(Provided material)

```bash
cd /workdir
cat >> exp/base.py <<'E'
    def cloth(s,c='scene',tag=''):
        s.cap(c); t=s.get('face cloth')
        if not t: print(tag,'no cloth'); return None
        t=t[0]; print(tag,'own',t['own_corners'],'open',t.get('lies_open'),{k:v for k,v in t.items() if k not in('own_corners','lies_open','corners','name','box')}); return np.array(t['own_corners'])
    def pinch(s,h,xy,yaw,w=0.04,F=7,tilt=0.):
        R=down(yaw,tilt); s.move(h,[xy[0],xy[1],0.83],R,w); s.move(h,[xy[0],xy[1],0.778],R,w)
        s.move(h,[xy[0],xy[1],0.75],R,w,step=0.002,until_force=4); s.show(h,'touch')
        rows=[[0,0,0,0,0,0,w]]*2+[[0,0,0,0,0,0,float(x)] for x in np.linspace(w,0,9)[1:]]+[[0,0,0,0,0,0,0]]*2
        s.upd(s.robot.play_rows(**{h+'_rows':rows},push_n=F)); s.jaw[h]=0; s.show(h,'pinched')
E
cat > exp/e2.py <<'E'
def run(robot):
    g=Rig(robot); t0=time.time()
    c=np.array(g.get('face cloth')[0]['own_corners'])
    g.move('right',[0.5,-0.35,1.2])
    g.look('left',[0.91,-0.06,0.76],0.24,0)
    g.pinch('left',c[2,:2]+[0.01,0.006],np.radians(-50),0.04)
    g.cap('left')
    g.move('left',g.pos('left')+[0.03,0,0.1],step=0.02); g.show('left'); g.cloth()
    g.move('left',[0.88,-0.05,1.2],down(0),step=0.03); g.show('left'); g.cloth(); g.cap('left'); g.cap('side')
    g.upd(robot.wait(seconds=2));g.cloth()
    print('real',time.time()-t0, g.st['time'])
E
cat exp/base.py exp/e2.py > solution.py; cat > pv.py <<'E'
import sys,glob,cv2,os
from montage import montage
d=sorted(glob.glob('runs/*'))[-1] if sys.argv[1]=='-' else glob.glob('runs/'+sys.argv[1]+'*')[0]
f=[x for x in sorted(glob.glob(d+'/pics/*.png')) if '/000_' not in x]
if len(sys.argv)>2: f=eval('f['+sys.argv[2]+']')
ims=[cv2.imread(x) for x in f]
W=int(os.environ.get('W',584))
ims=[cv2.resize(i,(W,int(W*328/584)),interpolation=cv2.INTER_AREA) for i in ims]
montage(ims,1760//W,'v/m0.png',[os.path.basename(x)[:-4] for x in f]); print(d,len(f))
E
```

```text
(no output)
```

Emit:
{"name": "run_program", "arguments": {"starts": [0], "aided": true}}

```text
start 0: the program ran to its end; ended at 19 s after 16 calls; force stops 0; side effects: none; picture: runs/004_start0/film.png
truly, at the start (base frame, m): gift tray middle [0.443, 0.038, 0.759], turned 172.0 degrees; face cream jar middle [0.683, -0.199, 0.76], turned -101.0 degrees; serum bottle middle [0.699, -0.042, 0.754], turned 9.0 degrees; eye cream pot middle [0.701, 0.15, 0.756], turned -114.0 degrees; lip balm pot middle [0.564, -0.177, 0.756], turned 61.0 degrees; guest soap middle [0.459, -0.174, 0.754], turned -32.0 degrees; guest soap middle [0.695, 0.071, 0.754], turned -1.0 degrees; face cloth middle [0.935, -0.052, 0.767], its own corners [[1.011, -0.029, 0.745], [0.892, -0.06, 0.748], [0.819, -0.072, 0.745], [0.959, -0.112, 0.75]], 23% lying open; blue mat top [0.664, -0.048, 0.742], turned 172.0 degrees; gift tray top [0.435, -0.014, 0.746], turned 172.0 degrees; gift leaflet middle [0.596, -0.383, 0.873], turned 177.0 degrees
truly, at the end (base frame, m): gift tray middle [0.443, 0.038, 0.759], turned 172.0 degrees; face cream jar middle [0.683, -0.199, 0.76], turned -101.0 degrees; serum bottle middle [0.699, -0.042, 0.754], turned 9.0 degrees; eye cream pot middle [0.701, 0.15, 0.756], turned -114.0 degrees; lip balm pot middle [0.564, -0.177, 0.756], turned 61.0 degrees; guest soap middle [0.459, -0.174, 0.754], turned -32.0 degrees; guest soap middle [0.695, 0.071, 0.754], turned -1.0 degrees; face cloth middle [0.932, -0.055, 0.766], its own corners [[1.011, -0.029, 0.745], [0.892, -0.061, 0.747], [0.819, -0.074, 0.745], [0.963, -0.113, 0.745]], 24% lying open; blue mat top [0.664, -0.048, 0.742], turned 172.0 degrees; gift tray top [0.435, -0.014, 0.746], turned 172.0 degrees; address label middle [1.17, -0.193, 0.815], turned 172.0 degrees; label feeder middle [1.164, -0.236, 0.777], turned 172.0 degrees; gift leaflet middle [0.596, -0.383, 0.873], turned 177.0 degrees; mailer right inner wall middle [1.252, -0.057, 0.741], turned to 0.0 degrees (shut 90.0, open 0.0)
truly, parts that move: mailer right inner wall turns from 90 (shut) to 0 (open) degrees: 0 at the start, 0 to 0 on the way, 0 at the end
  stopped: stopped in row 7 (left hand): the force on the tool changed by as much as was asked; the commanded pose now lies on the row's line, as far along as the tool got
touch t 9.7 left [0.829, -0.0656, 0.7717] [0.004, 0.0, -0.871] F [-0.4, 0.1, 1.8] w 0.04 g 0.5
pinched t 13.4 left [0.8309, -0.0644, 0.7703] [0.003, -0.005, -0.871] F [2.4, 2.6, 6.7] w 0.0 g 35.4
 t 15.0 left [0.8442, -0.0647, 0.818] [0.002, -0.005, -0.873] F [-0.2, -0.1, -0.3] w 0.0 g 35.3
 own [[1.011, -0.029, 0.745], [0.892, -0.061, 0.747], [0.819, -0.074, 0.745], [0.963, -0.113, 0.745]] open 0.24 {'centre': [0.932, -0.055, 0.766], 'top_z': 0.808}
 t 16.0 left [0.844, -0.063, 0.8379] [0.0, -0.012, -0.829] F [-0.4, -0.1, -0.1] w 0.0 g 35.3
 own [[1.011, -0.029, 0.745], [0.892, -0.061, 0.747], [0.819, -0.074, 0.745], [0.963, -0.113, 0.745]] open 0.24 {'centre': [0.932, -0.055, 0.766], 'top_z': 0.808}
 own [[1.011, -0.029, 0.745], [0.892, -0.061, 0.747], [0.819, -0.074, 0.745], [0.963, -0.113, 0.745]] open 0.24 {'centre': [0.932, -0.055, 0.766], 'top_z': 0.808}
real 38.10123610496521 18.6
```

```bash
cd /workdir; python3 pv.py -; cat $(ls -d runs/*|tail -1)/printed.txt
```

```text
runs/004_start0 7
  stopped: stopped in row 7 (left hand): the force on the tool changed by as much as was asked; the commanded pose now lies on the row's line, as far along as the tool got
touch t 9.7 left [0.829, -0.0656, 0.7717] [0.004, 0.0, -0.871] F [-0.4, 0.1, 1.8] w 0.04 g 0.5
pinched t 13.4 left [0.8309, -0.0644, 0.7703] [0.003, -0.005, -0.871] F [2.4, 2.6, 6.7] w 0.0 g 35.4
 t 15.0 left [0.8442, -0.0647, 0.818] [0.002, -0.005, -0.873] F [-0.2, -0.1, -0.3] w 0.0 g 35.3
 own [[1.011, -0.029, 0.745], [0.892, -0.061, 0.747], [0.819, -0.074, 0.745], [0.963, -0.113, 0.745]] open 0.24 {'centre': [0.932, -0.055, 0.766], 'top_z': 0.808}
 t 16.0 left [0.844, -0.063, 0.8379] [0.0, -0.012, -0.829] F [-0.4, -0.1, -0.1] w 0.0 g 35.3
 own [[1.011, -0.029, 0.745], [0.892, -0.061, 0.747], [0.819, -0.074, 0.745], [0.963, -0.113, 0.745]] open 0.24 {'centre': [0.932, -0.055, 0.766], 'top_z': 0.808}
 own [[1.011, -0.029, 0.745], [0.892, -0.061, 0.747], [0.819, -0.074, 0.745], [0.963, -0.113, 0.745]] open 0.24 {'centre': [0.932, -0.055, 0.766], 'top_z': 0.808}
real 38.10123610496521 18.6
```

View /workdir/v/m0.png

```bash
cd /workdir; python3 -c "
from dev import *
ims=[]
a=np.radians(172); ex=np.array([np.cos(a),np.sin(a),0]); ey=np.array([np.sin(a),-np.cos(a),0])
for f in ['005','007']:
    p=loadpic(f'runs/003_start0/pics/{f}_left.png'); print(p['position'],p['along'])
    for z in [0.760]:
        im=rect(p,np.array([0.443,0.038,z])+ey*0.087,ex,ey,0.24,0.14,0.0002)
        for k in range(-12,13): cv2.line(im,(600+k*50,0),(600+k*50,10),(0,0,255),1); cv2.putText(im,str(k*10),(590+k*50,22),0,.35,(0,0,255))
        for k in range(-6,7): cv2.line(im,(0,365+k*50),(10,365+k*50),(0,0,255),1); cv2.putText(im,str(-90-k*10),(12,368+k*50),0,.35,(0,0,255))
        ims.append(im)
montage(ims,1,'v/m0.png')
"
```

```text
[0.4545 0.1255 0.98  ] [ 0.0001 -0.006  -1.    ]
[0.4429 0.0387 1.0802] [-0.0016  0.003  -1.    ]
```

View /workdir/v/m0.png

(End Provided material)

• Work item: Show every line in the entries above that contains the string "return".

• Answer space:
        if not t: print(tag,'no cloth'); return None
        t=t[0]; print(tag,'own',t['own_corners'],'open',t.get('lies_open'),{k:v for k,v in t.items() if k not in('own_corners','lies_open','corners','name','box')}); return np.array(t['own_corners'])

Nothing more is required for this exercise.